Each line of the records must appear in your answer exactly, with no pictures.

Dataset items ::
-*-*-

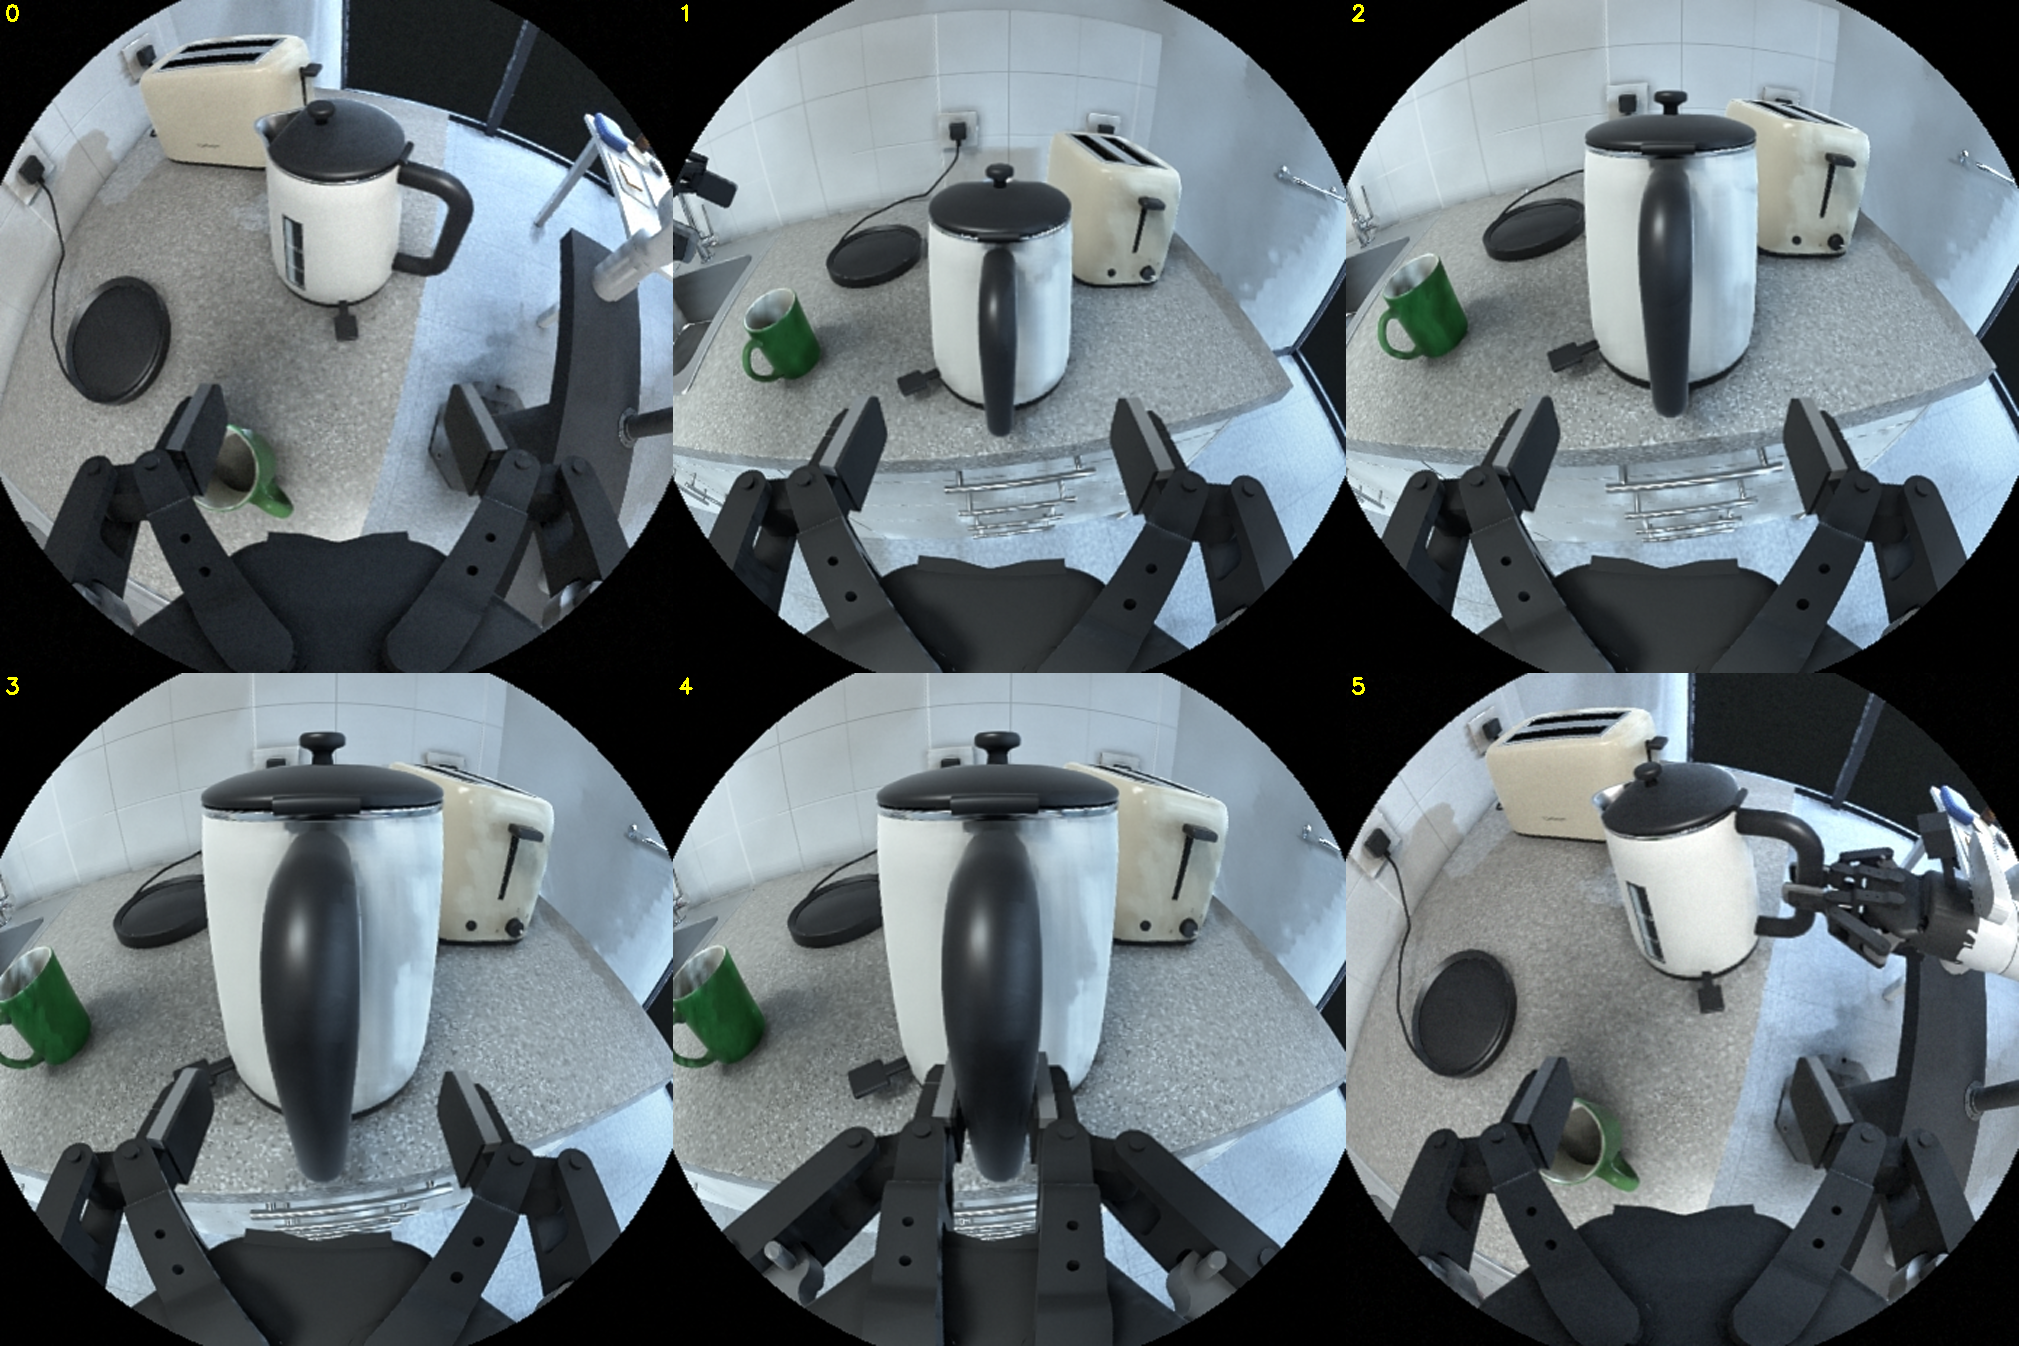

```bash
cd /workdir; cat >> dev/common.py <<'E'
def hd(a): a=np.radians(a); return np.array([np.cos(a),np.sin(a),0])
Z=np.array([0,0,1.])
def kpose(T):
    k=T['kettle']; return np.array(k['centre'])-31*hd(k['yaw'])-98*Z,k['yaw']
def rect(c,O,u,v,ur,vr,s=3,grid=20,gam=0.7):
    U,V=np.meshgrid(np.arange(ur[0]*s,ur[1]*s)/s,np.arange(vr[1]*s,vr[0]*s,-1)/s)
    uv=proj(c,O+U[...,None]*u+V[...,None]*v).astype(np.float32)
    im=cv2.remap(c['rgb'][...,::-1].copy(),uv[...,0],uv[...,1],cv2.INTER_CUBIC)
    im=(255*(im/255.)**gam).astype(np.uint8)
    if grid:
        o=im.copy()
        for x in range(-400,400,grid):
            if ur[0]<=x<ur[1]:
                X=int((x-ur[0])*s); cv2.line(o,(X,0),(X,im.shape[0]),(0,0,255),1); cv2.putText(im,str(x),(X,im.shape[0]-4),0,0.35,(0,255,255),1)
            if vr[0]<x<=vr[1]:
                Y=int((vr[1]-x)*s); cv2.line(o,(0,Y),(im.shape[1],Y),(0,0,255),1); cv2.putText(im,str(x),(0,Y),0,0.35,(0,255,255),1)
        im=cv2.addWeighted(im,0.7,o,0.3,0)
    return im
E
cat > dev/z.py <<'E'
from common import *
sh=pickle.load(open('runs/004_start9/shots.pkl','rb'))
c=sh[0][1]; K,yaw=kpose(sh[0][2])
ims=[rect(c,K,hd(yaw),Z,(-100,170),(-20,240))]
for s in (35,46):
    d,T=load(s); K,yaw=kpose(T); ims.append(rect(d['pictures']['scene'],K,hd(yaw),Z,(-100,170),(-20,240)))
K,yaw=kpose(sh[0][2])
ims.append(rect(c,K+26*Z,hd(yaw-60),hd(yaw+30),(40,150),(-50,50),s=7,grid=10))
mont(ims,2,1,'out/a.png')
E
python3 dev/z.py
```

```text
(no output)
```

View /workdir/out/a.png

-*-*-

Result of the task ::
```bash
cd /workdir; cat >> dev/common.py <<'E'
def hd(a): a=np.radians(a); return np.array([np.cos(a),np.sin(a),0])
Z=np.array([0,0,1.])
def kpose(T):
    k=T['kettle']; return np.array(k['centre'])-31*hd(k['yaw'])-98*Z,k['yaw']
def rect(c,O,u,v,ur,vr,s=3,grid=20,gam=0.7):
    U,V=np.meshgrid(np.arange(ur[0]*s,ur[1]*s)/s,np.arange(vr[1]*s,vr[0]*s,-1)/s)
    uv=proj(c,O+U[...,None]*u+V[...,None]*v).astype(np.float32)
    im=cv2.remap(c['rgb'][...,::-1].copy(),uv[...,0],uv[...,1],cv2.INTER_CUBIC)
    im=(255*(im/255.)**gam).astype(np.uint8)
    if grid:
        o=im.copy()
        for x in range(-400,400,grid):
            if ur[0]<=x<ur[1]:
                X=int((x-ur[0])*s); cv2.line(o,(X,0),(X,im.shape[0]),(0,0,255),1); cv2.putText(im,str(x),(X,im.shape[0]-4),0,0.35,(0,255,255),1)
            if vr[0]<x<=vr[1]:
                Y=int((vr[1]-x)*s); cv2.line(o,(0,Y),(im.shape[1],Y),(0,0,255),1); cv2.putText(im,str(x),(0,Y),0,0.35,(0,255,255),1)
        im=cv2.addWeighted(im,0.7,o,0.3,0)
    return im
E
cat > dev/z.py <<'E'
from common import *
sh=pickle.load(open('runs/004_start9/shots.pkl','rb'))
c=sh[0][1]; K,yaw=kpose(sh[0][2])
ims=[rect(c,K,hd(yaw),Z,(-100,170),(-20,240))]
for s in (35,46):
    d,T=load(s); K,yaw=kpose(T); ims.append(rect(d['pictures']['scene'],K,hd(yaw),Z,(-100,170),(-20,240)))
K,yaw=kpose(sh[0][2])
ims.append(rect(c,K+26*Z,hd(yaw-60),hd(yaw+30),(40,150),(-50,50),s=7,grid=10))
mont(ims,2,1,'out/a.png')
E
python3 dev/z.py
```

```text
(no output)
```

View /workdir/out/a.png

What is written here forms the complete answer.